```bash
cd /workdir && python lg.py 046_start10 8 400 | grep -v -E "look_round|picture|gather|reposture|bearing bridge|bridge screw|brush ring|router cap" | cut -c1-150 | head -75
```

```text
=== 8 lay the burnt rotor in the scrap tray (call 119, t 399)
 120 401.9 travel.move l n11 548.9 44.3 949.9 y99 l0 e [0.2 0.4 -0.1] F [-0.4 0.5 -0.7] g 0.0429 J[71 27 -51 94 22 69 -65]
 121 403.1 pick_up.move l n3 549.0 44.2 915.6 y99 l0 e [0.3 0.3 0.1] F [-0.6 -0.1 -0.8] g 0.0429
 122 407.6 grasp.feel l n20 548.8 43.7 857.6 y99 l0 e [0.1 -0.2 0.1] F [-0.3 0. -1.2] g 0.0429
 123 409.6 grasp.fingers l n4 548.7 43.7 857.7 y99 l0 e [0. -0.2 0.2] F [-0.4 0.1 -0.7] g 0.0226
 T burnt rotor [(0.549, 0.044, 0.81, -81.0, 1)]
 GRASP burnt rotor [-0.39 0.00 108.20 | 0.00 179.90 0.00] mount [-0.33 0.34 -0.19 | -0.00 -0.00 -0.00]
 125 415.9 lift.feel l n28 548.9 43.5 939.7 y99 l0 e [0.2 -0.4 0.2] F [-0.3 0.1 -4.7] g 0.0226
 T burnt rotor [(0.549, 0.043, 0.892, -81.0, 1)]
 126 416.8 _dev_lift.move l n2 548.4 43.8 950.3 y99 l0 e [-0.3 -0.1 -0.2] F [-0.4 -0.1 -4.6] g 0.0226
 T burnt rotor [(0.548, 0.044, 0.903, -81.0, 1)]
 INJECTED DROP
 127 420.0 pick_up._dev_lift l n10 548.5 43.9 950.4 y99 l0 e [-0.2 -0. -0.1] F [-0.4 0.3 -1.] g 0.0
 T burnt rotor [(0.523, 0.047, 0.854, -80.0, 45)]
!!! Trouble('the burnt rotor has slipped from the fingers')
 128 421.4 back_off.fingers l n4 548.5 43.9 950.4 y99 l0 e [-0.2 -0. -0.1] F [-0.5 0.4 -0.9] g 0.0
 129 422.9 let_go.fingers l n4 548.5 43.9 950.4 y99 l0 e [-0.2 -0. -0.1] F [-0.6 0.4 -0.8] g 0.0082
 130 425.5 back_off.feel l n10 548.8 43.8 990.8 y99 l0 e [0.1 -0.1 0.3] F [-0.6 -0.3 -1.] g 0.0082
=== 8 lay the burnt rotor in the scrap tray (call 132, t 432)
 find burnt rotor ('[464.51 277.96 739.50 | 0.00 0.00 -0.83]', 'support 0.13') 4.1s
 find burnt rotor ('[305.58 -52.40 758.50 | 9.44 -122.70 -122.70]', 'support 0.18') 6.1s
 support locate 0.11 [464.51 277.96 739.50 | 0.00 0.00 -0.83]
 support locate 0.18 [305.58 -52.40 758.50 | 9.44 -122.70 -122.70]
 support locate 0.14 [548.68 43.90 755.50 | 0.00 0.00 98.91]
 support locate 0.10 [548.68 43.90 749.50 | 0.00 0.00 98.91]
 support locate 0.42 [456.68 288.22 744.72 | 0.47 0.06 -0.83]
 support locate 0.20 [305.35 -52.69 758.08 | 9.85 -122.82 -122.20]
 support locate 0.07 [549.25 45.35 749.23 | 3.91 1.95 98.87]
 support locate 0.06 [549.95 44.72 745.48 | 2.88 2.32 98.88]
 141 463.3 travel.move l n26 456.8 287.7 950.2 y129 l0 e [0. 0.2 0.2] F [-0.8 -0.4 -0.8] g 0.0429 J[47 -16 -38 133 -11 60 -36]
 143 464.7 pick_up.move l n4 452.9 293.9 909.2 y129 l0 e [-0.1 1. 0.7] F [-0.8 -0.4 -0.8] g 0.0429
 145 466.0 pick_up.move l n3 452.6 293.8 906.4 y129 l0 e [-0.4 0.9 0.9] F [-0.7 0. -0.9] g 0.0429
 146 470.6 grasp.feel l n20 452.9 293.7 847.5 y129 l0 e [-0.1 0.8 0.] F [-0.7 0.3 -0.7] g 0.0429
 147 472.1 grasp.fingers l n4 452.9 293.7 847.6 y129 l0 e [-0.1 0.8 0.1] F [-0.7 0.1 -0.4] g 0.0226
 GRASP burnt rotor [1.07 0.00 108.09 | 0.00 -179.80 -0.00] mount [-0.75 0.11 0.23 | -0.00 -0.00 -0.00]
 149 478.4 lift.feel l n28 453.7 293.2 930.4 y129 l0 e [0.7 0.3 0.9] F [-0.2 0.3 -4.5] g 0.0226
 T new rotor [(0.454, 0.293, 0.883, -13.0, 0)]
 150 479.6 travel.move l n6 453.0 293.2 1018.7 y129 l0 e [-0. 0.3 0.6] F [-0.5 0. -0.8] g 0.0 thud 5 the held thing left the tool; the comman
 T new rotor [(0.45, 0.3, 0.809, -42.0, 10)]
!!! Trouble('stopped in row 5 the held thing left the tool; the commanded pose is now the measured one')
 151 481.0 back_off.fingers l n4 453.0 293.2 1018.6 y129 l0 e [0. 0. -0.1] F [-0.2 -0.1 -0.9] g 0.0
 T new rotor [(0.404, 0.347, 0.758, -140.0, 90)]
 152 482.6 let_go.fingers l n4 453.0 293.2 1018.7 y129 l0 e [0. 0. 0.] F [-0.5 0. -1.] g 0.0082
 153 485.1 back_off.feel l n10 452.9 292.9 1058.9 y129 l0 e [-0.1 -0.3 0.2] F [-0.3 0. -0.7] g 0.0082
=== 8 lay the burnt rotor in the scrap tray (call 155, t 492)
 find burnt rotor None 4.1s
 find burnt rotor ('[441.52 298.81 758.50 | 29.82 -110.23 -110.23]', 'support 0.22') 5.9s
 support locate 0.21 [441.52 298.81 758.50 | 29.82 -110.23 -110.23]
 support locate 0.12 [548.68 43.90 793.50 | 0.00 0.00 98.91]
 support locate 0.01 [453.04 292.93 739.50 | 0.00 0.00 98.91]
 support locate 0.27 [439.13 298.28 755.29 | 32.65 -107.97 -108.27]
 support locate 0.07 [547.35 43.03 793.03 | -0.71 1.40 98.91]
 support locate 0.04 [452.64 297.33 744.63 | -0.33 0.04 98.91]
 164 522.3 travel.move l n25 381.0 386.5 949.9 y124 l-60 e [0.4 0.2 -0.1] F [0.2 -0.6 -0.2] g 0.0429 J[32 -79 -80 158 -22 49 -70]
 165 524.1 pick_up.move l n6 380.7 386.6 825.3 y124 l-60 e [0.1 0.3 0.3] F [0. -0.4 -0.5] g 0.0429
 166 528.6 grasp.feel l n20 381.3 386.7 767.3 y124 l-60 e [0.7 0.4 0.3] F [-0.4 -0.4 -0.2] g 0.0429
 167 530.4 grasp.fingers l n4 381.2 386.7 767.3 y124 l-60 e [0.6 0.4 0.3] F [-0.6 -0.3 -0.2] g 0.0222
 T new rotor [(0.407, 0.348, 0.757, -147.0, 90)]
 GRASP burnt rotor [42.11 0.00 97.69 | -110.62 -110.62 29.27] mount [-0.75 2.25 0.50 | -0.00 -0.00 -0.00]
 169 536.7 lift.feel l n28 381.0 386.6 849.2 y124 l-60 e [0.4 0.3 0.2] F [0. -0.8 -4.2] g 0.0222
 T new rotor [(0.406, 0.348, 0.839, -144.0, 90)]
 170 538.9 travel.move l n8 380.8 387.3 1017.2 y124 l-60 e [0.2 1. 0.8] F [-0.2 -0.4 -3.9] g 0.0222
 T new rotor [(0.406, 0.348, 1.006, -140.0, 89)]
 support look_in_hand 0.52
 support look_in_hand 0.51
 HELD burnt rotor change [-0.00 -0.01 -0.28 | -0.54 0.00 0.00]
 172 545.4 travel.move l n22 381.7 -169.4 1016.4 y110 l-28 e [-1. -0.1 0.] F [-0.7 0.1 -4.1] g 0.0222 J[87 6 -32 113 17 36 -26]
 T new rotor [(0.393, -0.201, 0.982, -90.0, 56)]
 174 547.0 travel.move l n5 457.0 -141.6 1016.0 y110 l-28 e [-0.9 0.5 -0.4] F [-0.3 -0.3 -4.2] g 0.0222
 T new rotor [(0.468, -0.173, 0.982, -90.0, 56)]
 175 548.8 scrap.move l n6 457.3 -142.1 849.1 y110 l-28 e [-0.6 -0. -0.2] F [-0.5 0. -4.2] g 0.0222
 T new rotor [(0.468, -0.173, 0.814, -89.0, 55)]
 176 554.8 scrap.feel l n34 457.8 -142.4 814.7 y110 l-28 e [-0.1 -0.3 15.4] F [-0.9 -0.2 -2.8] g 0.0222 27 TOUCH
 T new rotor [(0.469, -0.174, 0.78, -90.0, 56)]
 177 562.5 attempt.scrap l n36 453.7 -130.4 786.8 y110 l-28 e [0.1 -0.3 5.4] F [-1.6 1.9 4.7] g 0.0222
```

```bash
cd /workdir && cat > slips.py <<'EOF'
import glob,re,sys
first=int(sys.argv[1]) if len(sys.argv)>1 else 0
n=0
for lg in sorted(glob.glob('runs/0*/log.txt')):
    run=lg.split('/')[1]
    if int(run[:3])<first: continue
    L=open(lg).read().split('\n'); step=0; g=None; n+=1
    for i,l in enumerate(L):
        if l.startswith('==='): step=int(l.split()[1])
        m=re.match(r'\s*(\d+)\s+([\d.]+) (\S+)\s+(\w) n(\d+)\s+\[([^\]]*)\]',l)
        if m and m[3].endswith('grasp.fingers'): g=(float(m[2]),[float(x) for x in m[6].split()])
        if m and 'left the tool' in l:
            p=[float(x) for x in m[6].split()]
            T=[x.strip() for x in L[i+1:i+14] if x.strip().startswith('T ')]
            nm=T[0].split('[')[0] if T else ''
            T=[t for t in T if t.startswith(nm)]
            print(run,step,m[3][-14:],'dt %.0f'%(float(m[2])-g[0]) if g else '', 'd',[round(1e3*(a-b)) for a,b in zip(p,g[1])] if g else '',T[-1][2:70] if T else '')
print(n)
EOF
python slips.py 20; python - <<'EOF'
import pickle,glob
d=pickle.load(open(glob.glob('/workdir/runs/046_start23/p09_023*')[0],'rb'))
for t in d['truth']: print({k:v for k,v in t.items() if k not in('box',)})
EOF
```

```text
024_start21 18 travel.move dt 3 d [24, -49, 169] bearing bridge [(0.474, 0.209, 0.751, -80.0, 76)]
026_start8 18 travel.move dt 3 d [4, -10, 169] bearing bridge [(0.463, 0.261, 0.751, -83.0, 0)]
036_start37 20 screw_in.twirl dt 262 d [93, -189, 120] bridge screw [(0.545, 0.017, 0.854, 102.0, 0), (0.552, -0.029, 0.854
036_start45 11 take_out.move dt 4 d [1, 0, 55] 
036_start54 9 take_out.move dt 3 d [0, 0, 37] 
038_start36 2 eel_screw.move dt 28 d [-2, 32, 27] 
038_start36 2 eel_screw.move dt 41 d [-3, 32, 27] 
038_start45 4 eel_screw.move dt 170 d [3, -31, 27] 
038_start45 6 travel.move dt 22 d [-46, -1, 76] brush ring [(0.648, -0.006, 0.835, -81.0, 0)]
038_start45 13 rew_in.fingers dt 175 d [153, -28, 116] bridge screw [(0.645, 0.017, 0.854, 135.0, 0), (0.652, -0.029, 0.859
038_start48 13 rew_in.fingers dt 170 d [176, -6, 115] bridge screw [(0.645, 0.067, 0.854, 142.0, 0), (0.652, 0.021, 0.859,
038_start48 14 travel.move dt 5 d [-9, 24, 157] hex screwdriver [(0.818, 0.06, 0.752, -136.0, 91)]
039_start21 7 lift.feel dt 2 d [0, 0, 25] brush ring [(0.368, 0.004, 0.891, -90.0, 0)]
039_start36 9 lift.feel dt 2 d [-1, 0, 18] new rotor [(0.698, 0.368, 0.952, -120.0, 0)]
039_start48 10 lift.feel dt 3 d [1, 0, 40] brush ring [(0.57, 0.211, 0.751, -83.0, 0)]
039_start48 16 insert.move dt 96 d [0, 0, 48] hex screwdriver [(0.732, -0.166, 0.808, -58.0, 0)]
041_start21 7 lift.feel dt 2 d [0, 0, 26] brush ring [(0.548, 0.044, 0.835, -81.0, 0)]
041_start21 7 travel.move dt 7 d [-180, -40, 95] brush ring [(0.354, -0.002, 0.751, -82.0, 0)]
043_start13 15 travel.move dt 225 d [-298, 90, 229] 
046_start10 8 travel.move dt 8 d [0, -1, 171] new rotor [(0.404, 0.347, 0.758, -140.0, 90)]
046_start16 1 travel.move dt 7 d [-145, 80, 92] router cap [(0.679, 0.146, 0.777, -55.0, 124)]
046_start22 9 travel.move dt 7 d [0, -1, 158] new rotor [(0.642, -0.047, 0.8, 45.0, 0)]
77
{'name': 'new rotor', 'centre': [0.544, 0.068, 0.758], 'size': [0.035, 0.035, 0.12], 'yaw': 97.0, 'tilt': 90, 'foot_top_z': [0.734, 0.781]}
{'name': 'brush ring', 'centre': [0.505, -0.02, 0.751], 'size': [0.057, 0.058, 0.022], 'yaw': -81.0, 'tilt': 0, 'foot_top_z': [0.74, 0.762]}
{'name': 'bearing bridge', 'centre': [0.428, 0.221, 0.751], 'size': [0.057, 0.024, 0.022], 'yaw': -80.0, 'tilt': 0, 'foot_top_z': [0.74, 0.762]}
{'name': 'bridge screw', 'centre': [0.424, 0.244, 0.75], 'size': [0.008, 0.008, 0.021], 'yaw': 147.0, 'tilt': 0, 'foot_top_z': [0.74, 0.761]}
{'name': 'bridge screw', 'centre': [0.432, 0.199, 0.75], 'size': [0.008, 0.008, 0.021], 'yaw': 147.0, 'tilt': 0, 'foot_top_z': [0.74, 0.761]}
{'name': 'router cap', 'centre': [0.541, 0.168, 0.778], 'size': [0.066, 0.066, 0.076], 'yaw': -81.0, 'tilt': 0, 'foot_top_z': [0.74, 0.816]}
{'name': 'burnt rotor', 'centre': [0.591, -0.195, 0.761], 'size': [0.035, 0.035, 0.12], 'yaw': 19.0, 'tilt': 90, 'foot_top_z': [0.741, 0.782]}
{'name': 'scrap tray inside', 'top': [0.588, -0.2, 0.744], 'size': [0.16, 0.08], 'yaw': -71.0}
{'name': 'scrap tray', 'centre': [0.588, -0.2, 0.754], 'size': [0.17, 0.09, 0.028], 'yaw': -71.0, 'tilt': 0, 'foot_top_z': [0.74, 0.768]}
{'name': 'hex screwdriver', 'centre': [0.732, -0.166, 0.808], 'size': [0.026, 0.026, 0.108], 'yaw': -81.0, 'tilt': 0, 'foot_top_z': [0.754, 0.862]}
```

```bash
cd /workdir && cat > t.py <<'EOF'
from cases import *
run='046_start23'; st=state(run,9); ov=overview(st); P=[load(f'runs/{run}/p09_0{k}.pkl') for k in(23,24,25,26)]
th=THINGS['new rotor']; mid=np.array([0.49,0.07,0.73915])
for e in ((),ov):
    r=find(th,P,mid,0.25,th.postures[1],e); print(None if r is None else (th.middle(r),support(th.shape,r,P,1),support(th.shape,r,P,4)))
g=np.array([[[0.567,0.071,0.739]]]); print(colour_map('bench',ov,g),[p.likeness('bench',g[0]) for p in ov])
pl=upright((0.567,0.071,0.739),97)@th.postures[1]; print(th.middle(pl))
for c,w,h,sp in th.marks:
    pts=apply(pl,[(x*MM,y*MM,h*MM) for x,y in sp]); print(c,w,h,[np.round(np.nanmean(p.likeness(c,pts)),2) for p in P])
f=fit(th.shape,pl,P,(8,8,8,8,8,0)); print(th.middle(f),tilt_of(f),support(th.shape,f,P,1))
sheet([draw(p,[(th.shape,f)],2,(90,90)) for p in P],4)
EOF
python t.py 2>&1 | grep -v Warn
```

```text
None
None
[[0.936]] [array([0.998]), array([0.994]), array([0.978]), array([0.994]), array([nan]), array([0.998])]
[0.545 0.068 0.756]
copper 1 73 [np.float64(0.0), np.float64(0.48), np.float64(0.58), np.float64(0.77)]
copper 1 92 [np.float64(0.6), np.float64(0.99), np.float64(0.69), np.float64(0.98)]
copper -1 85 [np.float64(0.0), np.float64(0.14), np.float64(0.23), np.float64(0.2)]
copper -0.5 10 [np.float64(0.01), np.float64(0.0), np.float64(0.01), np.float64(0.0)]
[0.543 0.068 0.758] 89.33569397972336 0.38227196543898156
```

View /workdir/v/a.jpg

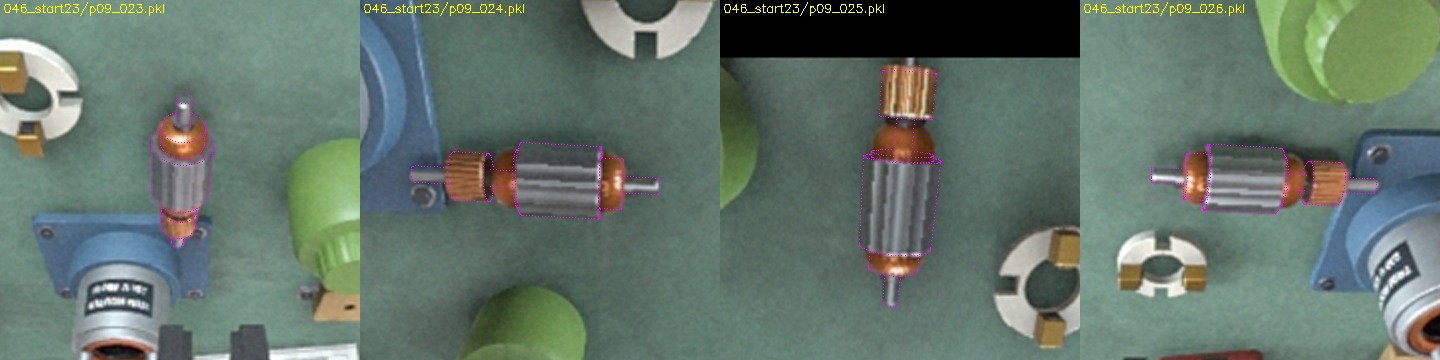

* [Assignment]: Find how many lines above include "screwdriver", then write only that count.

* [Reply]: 3